И вовремя: хлопнула входная дверь, брошенная Генькой и радостно подхваченная сквозняком, и сразу же затараторила Надька. В собственном доме спокою нету, с досадой подумала старуха. Так хотелось закрыться, запереться и никого не видеть, остаться наедине с укатившимся клубком… Она зачем-то открыла дверцу шкафа и бесцельно передвинула несколько вешалок. Нету спокою, нету… Внизу лежали сложенные «на всякий случай» вещи, или, вернее было бы сказать, черновики вещей: нечто раскроенное, но по какой-то причине не сшитое, перевязанное ленточкой из той же ткани; или, наоборот, распоротое и заботливо сложенное; дежурная стопка одежды на починку, нитки… Все клубки давно пора собрать в мешок, вдохновилась старуха, а то катаются по углам, что ежики. Нашелся и мешок. Она собирала клубки и клубочки, как картошку, и уже мысленно прикидывала, из чего можно связать жилетку на зиму, как тусклое семечко упало на пол, но не осталось лежать, а неуверенно запрыгало и опять плоско закрутилось в воздухе.

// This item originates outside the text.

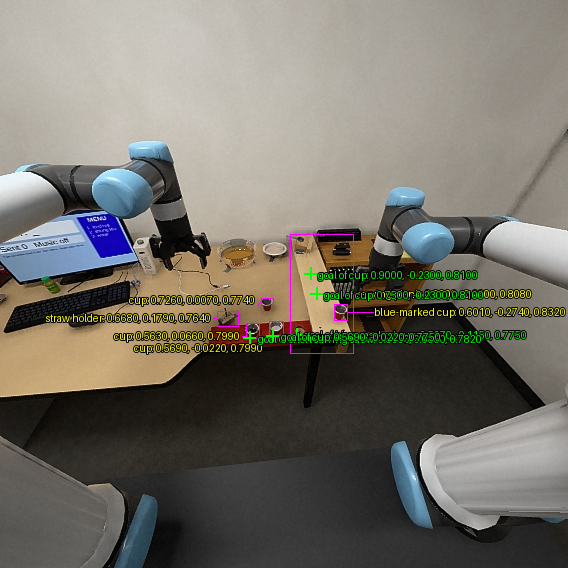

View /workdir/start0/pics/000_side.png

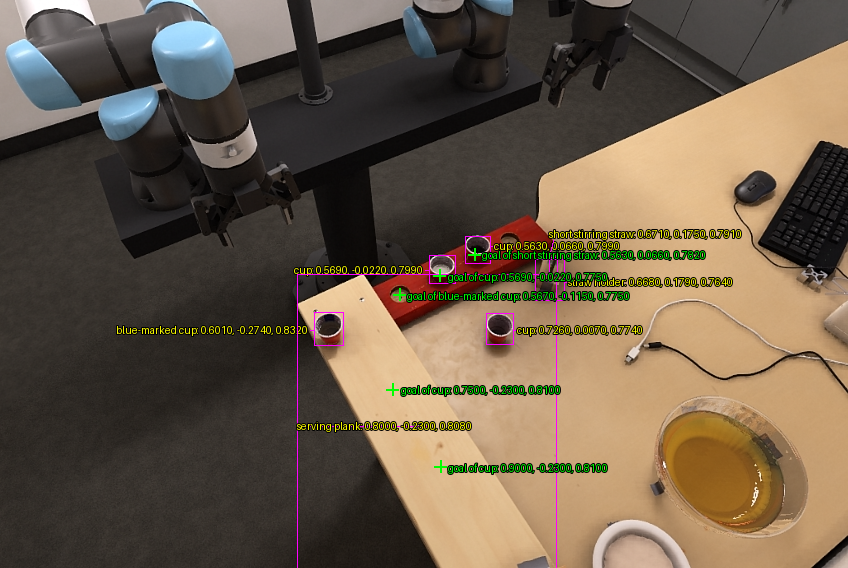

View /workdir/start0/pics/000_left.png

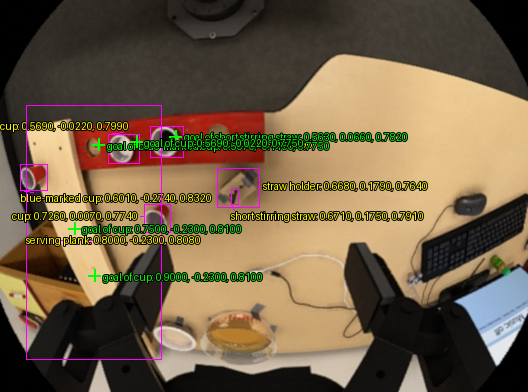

Моль. От-т паскуда! Весной все упихала нафталином; это теперь нафталин такой делают. Она решительно сдвинула брови. Хочешь не хочешь, весь шкаф перебирать надо. Снова мелькнул в воздухе прерывистый золотистый штрих, резко пресеченный властным хлопком. Завтра же все проверить, не то сточит… как язва какая.